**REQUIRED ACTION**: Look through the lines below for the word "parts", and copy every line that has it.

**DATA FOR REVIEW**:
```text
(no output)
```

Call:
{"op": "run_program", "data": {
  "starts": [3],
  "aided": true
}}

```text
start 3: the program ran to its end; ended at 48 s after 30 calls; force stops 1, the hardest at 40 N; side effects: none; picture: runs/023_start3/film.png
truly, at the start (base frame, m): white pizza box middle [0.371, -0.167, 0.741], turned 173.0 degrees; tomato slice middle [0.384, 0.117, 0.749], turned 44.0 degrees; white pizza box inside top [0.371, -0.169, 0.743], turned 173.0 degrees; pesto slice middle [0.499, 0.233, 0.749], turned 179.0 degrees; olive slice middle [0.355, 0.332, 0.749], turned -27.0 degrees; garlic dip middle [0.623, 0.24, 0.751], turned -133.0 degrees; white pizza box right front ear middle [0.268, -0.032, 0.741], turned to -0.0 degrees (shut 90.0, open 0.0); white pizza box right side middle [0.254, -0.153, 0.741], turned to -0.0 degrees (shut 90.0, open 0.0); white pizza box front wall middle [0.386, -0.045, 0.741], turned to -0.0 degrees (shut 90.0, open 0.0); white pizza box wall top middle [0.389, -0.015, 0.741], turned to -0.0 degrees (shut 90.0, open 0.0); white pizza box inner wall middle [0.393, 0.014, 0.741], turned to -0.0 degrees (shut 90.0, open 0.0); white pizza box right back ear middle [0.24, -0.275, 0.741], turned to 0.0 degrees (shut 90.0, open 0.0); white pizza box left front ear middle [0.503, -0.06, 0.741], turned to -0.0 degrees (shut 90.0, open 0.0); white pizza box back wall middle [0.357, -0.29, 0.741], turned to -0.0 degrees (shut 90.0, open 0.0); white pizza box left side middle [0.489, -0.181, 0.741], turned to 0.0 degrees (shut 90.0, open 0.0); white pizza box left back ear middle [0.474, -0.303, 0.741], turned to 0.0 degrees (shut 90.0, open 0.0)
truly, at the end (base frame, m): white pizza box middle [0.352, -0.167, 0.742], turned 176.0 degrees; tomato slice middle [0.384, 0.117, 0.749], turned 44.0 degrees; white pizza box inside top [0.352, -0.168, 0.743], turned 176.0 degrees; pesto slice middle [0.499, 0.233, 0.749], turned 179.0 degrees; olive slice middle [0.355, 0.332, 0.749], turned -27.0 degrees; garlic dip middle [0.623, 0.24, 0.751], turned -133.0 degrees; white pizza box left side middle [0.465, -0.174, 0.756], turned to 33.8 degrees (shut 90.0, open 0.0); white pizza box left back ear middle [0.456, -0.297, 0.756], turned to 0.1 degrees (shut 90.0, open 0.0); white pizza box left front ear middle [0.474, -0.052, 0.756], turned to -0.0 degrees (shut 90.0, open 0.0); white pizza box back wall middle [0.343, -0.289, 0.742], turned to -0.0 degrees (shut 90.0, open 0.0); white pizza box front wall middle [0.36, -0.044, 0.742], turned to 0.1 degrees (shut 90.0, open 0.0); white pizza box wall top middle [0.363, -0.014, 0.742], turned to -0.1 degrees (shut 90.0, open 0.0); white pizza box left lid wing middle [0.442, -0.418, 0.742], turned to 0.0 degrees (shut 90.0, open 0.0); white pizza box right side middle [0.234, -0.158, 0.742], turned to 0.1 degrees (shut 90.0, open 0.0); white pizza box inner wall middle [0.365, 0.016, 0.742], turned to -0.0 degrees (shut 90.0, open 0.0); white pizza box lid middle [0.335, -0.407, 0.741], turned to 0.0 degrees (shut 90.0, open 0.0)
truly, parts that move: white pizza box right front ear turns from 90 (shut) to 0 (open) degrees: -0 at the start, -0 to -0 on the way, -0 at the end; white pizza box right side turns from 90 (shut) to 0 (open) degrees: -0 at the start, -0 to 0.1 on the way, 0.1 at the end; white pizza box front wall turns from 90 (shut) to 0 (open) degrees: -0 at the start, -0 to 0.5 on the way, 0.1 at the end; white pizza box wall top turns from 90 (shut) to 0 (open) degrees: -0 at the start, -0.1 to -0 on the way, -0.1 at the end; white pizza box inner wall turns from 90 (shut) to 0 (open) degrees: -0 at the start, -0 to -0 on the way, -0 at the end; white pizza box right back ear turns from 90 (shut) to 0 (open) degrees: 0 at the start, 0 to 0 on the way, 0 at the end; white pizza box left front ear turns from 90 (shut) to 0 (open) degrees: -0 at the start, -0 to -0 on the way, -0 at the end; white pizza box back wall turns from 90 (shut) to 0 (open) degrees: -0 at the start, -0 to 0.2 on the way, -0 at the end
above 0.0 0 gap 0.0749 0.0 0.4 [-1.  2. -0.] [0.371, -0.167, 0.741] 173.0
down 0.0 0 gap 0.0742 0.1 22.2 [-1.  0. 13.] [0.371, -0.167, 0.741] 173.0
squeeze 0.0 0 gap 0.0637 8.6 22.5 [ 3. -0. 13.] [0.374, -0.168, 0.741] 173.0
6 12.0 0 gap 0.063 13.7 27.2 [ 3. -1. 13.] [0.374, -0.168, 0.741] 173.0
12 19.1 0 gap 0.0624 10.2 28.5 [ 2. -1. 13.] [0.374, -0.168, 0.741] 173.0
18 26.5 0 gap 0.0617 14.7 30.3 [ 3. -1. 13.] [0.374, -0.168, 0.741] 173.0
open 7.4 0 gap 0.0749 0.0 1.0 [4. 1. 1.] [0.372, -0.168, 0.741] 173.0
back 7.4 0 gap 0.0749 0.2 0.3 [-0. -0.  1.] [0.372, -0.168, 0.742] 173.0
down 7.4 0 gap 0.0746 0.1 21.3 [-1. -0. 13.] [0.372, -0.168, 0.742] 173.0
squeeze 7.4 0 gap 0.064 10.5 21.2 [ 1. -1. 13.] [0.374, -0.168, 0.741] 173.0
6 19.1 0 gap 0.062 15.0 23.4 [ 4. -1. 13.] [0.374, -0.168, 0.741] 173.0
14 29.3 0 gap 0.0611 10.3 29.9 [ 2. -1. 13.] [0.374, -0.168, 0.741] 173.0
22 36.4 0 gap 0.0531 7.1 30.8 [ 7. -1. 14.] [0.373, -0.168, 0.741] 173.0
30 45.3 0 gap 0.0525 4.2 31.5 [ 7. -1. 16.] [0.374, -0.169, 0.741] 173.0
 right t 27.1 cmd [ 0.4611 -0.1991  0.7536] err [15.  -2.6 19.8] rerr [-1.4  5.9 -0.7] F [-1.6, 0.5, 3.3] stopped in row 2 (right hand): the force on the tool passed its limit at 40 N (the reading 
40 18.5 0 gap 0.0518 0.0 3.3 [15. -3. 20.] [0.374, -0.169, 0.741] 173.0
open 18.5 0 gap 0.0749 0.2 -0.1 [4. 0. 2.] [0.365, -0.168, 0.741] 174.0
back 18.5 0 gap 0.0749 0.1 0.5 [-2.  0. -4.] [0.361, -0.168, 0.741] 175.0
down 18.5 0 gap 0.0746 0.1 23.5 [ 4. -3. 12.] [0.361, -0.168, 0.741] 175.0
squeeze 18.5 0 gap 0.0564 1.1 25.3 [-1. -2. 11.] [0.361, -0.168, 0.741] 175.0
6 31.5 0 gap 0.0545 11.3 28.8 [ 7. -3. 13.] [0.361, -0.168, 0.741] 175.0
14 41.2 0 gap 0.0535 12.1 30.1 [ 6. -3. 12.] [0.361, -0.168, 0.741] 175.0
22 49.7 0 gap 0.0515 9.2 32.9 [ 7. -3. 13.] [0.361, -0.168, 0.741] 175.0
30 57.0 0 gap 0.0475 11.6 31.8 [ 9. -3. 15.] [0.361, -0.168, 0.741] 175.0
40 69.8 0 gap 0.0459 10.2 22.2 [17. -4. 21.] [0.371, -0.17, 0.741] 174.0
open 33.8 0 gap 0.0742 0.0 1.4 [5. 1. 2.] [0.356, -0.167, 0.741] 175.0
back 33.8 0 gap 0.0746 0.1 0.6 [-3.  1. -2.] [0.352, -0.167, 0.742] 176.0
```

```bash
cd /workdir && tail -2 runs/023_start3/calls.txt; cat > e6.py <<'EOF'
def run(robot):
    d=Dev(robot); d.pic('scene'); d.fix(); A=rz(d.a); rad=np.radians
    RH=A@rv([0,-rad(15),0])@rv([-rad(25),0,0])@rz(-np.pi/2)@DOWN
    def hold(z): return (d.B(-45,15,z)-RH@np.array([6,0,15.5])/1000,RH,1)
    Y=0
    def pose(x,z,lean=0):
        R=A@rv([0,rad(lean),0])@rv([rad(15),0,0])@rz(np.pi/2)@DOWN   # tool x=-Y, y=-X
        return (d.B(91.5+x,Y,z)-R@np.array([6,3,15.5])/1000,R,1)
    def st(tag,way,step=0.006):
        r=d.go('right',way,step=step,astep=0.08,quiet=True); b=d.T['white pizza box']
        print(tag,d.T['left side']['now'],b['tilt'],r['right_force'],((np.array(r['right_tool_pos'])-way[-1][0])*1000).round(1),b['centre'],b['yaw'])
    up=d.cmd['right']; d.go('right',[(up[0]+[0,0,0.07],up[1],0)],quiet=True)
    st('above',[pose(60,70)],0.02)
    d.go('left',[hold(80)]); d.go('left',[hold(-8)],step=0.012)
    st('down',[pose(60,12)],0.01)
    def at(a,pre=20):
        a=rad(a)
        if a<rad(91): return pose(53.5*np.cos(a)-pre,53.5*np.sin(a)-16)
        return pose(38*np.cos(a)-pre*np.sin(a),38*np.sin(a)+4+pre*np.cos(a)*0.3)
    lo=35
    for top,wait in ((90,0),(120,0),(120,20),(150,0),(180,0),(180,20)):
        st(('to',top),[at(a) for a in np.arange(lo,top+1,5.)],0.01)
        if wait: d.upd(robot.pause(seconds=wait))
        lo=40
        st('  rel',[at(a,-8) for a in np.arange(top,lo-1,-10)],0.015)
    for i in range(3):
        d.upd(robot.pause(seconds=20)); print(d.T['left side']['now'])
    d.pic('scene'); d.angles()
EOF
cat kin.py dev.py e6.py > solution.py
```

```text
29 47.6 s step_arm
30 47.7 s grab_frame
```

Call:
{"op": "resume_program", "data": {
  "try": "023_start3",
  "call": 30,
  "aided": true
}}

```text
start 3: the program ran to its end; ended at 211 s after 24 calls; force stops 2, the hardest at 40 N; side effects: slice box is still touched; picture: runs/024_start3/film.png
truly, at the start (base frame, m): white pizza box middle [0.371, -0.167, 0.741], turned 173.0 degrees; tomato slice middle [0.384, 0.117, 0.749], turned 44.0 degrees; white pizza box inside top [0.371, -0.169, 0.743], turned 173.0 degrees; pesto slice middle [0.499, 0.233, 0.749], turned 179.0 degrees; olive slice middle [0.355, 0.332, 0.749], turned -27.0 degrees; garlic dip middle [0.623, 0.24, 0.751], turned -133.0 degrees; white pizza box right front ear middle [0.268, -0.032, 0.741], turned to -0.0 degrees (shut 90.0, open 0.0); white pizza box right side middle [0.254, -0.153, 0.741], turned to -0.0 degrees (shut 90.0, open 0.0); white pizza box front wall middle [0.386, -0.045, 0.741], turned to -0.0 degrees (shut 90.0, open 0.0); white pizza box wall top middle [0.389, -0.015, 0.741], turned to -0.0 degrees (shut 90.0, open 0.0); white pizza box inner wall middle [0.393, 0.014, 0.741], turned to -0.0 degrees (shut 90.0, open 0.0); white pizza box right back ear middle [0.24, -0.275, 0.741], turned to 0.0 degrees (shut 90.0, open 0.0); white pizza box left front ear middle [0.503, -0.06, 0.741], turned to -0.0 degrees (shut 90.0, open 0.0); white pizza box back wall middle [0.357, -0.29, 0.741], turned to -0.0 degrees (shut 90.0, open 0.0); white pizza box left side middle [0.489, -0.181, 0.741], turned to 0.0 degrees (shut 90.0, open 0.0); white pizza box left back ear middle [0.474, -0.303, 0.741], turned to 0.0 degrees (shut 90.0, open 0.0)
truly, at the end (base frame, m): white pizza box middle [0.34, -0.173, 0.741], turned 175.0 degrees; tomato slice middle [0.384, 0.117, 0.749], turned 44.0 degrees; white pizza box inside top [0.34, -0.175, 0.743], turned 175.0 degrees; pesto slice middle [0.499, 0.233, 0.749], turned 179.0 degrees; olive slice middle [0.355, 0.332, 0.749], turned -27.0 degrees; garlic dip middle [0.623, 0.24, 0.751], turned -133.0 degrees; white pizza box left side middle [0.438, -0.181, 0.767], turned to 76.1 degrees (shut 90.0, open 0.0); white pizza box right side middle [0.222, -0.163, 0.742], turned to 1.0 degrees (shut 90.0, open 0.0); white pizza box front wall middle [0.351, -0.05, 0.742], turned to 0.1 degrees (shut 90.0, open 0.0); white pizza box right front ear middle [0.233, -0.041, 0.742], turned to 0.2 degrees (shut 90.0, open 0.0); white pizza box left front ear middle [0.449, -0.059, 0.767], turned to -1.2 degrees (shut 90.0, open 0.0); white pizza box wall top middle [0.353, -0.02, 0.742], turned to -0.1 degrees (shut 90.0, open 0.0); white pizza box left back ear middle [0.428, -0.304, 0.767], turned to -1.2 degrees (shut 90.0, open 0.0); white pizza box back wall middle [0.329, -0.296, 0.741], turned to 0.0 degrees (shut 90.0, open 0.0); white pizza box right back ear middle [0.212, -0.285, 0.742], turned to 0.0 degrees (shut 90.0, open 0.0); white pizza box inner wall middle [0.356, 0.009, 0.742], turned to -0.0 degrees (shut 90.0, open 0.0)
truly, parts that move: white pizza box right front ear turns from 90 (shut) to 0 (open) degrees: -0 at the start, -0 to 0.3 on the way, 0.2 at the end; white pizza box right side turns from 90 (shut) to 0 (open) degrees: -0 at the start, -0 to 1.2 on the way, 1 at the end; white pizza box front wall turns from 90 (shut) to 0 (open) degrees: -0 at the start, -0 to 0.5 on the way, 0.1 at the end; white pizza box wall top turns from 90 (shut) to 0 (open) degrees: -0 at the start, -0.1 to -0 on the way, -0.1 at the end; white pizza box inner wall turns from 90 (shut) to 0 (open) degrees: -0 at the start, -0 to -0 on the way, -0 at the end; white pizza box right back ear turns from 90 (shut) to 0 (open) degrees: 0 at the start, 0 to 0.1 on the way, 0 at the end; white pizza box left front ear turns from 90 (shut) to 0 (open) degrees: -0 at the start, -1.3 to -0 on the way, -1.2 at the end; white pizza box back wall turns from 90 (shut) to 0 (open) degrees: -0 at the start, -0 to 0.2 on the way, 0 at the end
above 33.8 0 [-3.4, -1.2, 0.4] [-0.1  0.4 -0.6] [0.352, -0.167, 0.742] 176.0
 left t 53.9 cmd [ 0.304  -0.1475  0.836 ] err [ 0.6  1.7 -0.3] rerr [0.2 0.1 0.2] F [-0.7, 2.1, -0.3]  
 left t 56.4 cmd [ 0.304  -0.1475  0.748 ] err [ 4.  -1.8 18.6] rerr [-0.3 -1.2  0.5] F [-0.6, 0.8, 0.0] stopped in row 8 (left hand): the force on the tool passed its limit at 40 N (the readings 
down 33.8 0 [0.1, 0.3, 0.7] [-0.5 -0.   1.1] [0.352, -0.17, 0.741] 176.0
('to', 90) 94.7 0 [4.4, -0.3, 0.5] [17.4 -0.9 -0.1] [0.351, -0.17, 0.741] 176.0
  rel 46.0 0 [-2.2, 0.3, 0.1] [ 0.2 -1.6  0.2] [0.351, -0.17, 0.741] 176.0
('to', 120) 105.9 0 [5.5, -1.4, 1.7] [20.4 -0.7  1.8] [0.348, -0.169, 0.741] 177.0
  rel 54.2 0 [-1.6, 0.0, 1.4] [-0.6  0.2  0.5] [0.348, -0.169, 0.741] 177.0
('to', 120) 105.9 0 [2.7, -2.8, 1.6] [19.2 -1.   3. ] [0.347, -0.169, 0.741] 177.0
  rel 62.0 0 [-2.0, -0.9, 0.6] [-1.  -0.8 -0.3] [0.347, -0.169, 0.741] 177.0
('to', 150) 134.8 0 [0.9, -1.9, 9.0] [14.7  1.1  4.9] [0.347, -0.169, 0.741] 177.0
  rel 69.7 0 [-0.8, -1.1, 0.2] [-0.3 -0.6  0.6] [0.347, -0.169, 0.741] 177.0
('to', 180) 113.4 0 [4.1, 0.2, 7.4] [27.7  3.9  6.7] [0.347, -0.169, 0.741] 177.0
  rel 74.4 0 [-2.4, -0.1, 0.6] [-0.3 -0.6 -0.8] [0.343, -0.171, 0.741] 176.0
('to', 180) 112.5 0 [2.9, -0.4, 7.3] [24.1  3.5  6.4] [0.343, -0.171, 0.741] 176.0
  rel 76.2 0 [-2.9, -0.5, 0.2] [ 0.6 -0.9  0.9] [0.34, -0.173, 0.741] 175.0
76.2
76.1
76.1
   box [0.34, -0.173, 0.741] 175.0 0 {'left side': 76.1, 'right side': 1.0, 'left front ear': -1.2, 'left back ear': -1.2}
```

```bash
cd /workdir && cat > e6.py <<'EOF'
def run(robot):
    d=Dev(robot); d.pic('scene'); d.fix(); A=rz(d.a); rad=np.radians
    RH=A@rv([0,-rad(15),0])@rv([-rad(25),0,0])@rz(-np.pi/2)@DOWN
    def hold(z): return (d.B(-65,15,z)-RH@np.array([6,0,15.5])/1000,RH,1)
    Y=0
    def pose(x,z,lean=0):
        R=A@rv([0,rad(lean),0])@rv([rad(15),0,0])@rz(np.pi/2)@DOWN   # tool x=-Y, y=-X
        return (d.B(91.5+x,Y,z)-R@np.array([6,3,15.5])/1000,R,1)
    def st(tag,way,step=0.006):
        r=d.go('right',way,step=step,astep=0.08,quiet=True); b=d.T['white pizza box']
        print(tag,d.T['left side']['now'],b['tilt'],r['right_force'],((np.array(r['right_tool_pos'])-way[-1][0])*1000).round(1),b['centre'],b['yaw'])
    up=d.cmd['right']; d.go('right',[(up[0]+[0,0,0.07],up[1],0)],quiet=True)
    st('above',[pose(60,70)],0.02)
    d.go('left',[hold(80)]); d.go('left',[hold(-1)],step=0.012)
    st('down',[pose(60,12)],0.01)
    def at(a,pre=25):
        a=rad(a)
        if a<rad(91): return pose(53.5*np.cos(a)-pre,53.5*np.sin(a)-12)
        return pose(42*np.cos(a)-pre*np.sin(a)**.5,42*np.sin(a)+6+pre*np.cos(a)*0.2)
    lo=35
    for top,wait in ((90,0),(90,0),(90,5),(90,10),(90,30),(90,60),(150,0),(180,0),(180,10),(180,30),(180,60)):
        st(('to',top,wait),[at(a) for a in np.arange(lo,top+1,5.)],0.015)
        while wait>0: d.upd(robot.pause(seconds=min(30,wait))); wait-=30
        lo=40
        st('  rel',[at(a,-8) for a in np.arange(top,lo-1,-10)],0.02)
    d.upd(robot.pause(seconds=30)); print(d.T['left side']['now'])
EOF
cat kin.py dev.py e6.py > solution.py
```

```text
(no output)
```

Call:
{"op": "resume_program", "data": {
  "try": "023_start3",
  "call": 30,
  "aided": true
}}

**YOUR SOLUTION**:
truly, parts that move: white pizza box right front ear turns from 90 (shut) to 0 (open) degrees: -0 at the start, -0 to -0 on the way, -0 at the end; white pizza box right side turns from 90 (shut) to 0 (open) degrees: -0 at the start, -0 to 0.1 on the way, 0.1 at the end; white pizza box front wall turns from 90 (shut) to 0 (open) degrees: -0 at the start, -0 to 0.5 on the way, 0.1 at the end; white pizza box wall top turns from 90 (shut) to 0 (open) degrees: -0 at the start, -0.1 to -0 on the way, -0.1 at the end; white pizza box inner wall turns from 90 (shut) to 0 (open) degrees: -0 at the start, -0 to -0 on the way, -0 at the end; white pizza box right back ear turns from 90 (shut) to 0 (open) degrees: 0 at the start, 0 to 0 on the way, 0 at the end; white pizza box left front ear turns from 90 (shut) to 0 (open) degrees: -0 at the start, -0 to -0 on the way, -0 at the end; white pizza box back wall turns from 90 (shut) to 0 (open) degrees: -0 at the start, -0 to 0.2 on the way, -0 at the end
truly, parts that move: white pizza box right front ear turns from 90 (shut) to 0 (open) degrees: -0 at the start, -0 to 0.3 on the way, 0.2 at the end; white pizza box right side turns from 90 (shut) to 0 (open) degrees: -0 at the start, -0 to 1.2 on the way, 1 at the end; white pizza box front wall turns from 90 (shut) to 0 (open) degrees: -0 at the start, -0 to 0.5 on the way, 0.1 at the end; white pizza box wall top turns from 90 (shut) to 0 (open) degrees: -0 at the start, -0.1 to -0 on the way, -0.1 at the end; white pizza box inner wall turns from 90 (shut) to 0 (open) degrees: -0 at the start, -0 to -0 on the way, -0 at the end; white pizza box right back ear turns from 90 (shut) to 0 (open) degrees: 0 at the start, 0 to 0.1 on the way, 0 at the end; white pizza box left front ear turns from 90 (shut) to 0 (open) degrees: -0 at the start, -1.3 to -0 on the way, -1.2 at the end; white pizza box back wall turns from 90 (shut) to 0 (open) degrees: -0 at the start, -0 to 0.2 on the way, 0 at the end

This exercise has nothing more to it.